I’m taking such good care of myself

Not falling back into old patterns

Really growing

And although I can’t seem to sleep through the night

And my thoughts make my head hurt

And I’m scared all the time

I’m going to work

And keeping my apartment clean

And exercising

And everyone says I’m looking well

My mother says, “This too shall pass”

And “Happiness is something that happens when you’re busy doing something else”

And I should take a class

And she’s worried about her friend who’s been very depressed

And she’s afraid she may try to

You know

Hurt herself

But she’s glad we could meet for lunch

And I’m really looking very well

My friends say, “You’re so talented and intelligent and funny”

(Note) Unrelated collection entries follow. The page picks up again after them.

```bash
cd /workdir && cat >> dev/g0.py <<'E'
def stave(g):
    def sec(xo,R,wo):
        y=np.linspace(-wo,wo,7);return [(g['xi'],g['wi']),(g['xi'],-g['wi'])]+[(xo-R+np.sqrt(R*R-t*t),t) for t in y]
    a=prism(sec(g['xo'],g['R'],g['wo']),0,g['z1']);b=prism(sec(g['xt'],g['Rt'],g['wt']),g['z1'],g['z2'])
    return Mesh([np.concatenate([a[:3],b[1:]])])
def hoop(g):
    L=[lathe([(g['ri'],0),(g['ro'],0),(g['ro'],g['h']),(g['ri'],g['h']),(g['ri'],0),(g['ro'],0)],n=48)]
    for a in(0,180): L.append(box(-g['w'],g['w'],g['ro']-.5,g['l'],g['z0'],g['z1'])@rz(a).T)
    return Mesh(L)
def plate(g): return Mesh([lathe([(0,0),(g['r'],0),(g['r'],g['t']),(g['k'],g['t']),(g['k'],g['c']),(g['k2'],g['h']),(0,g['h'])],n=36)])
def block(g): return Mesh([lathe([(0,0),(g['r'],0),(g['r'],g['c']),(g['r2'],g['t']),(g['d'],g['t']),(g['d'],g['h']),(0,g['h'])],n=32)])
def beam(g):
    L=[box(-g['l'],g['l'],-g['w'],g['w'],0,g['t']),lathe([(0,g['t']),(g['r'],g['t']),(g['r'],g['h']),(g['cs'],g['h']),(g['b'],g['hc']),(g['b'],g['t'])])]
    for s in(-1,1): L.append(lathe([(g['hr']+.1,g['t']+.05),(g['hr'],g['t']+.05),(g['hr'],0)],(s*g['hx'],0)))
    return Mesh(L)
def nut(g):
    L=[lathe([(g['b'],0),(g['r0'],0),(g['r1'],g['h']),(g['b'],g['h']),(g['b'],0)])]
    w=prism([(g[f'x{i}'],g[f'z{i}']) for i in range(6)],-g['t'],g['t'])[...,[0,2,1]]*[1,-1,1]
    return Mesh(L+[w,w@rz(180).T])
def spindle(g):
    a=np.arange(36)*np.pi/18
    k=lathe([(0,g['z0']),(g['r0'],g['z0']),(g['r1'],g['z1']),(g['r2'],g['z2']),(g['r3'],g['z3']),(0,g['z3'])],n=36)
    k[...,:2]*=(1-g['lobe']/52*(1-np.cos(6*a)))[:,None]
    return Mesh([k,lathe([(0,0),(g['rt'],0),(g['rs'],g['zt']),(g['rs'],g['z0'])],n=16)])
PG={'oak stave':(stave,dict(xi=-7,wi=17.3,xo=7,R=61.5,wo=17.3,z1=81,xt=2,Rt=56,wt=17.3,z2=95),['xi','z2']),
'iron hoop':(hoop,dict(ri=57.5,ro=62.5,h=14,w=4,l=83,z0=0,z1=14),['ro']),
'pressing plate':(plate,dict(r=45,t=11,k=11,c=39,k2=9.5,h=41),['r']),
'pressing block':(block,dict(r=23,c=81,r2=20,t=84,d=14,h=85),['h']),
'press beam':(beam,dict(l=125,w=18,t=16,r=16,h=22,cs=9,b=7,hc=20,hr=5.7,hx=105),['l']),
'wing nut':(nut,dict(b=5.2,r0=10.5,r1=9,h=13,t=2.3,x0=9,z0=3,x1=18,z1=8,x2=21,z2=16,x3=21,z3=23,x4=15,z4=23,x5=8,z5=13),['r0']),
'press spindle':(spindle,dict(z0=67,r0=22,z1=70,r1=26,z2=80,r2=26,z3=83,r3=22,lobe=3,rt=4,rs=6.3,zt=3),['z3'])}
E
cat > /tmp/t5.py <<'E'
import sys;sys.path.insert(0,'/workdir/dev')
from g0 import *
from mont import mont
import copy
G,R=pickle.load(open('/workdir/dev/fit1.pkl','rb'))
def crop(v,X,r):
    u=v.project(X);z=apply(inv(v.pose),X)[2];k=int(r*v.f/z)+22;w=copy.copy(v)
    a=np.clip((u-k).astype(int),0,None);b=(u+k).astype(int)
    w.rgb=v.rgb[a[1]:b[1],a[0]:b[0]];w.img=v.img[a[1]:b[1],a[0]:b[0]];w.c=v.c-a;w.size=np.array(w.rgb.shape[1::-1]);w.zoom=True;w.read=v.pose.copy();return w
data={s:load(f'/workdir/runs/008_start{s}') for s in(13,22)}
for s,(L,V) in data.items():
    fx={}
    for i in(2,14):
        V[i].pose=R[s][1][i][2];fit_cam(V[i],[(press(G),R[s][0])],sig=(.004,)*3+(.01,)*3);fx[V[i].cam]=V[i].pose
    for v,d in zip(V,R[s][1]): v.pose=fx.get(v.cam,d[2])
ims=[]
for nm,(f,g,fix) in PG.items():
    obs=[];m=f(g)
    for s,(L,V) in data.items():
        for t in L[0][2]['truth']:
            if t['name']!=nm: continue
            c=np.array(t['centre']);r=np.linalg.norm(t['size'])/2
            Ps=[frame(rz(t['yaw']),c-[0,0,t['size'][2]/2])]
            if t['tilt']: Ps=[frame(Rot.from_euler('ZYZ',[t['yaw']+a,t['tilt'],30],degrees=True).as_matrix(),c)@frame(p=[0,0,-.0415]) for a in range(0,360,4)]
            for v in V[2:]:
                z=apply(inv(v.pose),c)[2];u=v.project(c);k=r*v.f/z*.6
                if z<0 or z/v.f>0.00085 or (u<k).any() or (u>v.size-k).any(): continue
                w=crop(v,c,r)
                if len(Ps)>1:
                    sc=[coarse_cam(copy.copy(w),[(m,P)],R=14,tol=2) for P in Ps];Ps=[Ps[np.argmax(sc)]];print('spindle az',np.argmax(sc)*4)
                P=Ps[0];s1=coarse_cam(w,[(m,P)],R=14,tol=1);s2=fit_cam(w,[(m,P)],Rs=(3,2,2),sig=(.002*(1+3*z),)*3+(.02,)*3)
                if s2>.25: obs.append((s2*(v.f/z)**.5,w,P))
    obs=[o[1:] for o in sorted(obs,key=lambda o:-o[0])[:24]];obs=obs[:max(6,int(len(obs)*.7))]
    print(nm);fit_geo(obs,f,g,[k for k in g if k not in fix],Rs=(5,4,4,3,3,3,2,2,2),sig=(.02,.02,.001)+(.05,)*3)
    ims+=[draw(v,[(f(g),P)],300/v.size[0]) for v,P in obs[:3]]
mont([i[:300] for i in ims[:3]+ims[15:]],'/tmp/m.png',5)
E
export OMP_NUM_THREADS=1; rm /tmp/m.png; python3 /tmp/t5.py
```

And they think this is going to be a very good year for me

So even though I don’t enjoy eating

Or listening to music
And I don’t feel safe anywhere anymore
Everyone thinks I’m looking well
So they’d see if there was something wrong.

Wouldn’t they?

 

 

© 1998 Bernice Holtzman


The Refrigerator Door Is Broken

 

by Bernice Holtzman

 

The refrigerator door is broken

Knocked out of alignment somehow

I discover it in the evening

I go to bed and dream that my entire ceiling has fallen in

The girl above me has bookshelves and plants

Water seeps down slowly

Then picks up speed and volume

I frantically move sentimental objects out of the path of the flow

I live with my mother in this dream

I beg her to call the super

But she's on a personal call and refuses to be interrupted

Finally I convince her and the super is called

He needs a work request form filled out before he can respond

I have no choice but to call you

Because you're a renowned plumber, and the best

I phone your office and am transferred three times

When I finally reach you, you reluctantly agree to come

But tell me I must wait until the end of the day

Because you're teaching classes at your international plumbing school

You're uncaring and cold

I go out into the street to pass the time

And find that a Bastille Day festival is in progress

I take a seat at a table

And am approached by a man with a mustache and accent

We chat amiably

He makes advances and when I demur

Things turn ugly and he leaves in a huff

When I get up I realize he has taken my blazer as punishment

I see an ex-boyfriend drive by with another couple in the back seat

They need a fourth

I climb in beside him

But when he starts to drive we go backwards

I feel dizzy but hang on

We stop at a park and put down a blanket

As we're enjoying the day

He tells me he wants to call a woman we saw engaged in a solo sexual activity during our drive

He has dated her before

"We're all the same to you, aren't we?" I ask

"Yes," he replies

He drops me off at a bar and goes to meet her

I wake up disturbed and late for work.

 

I believe this means I need to reevaluate my relationships

Understanding the connection between my unmet childhood needs

And my attempts to reconcile the past

By the choices I make and the men I select in the present

Armed with the knowledge

That I now have the power of an independent, autonomous adult.

Or maybe I just need to fix the refrigerator door.

 

 

© 1999 Bernice Holtzman



Bernice Holtzman is an author of poems, short fiction, autobiographical pieces, two (so far) children’s stories, and all manner of clever commentary. Her work has appeared in The National Poetry Magazine of the Lower East Side. That was 30 years ago, and she’s still talking about it.